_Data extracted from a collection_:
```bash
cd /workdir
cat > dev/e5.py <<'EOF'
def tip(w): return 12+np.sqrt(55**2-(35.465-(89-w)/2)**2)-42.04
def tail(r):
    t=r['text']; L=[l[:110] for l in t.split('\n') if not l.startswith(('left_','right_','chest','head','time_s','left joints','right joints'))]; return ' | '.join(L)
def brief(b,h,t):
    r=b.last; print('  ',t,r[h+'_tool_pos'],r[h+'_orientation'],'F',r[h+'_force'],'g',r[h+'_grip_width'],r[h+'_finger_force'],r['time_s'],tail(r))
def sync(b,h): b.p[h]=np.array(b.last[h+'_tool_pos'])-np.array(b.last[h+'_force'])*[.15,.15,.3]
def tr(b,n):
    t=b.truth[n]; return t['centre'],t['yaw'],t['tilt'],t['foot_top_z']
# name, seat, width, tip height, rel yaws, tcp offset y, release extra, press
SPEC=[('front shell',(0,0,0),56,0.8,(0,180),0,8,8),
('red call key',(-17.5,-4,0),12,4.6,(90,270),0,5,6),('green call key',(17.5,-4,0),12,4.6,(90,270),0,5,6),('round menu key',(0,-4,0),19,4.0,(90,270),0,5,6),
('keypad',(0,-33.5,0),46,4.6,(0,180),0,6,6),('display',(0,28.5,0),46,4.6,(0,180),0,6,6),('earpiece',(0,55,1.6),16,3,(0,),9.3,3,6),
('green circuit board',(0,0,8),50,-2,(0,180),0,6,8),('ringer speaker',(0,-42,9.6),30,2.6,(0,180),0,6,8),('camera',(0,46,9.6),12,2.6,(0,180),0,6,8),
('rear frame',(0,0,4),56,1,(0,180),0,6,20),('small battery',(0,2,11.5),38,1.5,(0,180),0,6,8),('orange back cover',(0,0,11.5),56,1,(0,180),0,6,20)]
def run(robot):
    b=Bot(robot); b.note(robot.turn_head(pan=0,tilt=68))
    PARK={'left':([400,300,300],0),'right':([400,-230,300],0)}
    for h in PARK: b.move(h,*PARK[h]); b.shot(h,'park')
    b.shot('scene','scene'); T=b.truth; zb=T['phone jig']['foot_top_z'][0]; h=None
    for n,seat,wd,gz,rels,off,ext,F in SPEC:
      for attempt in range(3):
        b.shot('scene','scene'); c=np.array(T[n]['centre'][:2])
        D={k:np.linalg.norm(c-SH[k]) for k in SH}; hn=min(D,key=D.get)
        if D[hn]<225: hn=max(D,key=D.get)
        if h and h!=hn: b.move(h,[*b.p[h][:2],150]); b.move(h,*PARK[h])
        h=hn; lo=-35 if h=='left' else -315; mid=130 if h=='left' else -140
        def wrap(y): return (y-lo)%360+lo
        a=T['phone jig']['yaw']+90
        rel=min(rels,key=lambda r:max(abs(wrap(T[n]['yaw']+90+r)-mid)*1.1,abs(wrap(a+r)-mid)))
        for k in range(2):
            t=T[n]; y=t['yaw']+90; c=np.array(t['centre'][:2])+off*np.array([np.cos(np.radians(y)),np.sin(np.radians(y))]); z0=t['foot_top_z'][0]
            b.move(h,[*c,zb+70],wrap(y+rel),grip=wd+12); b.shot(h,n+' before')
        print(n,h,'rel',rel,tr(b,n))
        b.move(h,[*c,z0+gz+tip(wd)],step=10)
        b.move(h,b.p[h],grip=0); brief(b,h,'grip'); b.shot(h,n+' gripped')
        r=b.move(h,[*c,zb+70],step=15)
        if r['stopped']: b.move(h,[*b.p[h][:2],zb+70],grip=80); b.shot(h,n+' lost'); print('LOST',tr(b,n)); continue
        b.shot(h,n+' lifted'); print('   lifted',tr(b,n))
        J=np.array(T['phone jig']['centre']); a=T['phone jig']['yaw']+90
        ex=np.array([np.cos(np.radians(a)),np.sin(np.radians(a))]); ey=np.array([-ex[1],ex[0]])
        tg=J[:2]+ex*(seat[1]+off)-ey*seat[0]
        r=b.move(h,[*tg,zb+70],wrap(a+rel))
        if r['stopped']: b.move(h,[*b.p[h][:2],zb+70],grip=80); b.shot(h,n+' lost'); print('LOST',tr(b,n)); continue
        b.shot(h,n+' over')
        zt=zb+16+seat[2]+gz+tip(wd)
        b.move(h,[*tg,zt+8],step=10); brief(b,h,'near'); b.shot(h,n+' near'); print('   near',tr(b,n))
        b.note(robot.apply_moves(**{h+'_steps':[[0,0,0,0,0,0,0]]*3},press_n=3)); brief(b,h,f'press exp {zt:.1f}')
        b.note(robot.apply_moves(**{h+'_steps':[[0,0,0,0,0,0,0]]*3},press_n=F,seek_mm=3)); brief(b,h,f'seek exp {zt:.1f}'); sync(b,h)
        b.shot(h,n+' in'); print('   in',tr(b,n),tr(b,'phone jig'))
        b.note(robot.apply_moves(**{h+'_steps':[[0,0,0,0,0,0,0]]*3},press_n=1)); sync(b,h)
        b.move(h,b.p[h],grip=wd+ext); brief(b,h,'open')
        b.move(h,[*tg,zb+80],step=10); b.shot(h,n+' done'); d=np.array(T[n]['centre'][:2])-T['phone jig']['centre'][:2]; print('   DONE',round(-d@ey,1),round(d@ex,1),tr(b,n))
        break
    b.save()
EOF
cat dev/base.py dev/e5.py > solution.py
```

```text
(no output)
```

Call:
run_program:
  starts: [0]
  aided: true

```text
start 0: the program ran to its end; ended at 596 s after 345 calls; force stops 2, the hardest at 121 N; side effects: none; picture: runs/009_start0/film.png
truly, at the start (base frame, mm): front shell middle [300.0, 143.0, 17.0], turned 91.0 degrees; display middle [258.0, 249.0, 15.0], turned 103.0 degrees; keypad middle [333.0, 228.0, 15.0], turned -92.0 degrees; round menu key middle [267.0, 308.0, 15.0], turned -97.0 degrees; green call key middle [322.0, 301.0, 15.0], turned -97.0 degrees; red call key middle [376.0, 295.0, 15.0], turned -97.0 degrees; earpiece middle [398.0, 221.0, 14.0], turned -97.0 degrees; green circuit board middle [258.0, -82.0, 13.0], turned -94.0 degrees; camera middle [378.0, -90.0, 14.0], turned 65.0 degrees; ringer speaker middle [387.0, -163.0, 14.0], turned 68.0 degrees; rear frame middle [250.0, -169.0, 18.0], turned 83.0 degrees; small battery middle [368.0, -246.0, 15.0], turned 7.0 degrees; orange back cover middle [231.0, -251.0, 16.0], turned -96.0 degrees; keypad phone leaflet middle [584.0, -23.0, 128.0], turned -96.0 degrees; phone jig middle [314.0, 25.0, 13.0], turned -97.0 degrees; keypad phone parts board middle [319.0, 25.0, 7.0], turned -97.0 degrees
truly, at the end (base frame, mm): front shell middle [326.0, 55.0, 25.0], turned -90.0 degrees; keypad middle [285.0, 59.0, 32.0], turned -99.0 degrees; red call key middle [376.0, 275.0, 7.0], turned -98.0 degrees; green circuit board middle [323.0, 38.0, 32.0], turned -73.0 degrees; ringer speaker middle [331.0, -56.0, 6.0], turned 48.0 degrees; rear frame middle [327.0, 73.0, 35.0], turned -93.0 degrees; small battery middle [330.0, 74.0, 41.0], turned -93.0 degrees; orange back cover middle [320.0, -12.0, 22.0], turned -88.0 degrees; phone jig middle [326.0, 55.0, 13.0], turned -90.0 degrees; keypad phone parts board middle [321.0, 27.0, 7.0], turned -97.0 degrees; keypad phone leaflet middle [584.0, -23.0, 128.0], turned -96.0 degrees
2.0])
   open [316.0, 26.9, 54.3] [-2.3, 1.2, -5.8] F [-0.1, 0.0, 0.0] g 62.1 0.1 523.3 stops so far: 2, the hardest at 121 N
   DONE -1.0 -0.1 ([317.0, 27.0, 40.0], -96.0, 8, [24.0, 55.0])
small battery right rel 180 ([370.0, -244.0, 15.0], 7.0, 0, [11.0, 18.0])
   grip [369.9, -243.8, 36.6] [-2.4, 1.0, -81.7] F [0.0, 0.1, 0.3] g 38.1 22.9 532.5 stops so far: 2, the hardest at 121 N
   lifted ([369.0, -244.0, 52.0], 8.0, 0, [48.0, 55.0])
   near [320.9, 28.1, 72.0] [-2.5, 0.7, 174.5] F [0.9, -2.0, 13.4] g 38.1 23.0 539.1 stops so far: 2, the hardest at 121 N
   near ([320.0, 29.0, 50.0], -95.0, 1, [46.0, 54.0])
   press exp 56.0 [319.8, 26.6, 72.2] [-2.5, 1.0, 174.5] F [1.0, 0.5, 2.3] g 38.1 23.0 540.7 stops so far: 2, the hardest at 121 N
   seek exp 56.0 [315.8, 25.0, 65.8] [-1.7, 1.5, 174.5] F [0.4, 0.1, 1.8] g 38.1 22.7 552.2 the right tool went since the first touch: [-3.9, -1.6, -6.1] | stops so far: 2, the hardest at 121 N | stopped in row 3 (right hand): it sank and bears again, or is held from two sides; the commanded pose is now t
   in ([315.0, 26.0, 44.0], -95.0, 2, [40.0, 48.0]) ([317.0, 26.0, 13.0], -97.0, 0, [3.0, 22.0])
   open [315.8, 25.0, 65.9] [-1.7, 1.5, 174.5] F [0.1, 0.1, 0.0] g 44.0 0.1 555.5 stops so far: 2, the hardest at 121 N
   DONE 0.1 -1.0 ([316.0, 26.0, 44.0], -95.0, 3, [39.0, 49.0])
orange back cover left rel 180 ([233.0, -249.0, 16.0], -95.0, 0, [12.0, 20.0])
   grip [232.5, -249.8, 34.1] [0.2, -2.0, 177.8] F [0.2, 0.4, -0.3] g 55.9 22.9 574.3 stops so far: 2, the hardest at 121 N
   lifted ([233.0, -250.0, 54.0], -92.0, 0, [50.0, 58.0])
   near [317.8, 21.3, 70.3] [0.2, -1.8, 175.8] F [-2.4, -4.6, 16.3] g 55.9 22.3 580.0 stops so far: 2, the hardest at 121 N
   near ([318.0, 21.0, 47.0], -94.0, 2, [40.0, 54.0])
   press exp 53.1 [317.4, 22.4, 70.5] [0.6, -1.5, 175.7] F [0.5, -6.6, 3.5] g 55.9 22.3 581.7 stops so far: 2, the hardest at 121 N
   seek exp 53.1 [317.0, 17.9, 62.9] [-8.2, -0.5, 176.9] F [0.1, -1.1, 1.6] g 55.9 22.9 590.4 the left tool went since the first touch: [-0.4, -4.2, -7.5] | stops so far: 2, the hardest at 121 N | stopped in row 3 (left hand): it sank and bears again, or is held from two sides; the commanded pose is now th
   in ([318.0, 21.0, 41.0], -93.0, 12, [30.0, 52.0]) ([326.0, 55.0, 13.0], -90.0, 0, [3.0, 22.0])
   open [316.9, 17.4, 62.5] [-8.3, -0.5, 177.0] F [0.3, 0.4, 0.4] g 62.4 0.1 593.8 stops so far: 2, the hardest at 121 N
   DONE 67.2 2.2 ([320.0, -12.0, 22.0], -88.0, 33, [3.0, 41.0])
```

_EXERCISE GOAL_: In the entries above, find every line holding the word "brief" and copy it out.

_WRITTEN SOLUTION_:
def brief(b,h,t):
        b.move(h,b.p[h],grip=0); brief(b,h,'grip'); b.shot(h,n+' gripped')
        b.move(h,[*tg,zt+8],step=10); brief(b,h,'near'); b.shot(h,n+' near'); print('   near',tr(b,n))
        b.note(robot.apply_moves(**{h+'_steps':[[0,0,0,0,0,0,0]]*3},press_n=3)); brief(b,h,f'press exp {zt:.1f}')
        b.note(robot.apply_moves(**{h+'_steps':[[0,0,0,0,0,0,0]]*3},press_n=F,seek_mm=3)); brief(b,h,f'seek exp {zt:.1f}'); sync(b,h)
        b.move(h,b.p[h],grip=wd+ext); brief(b,h,'open')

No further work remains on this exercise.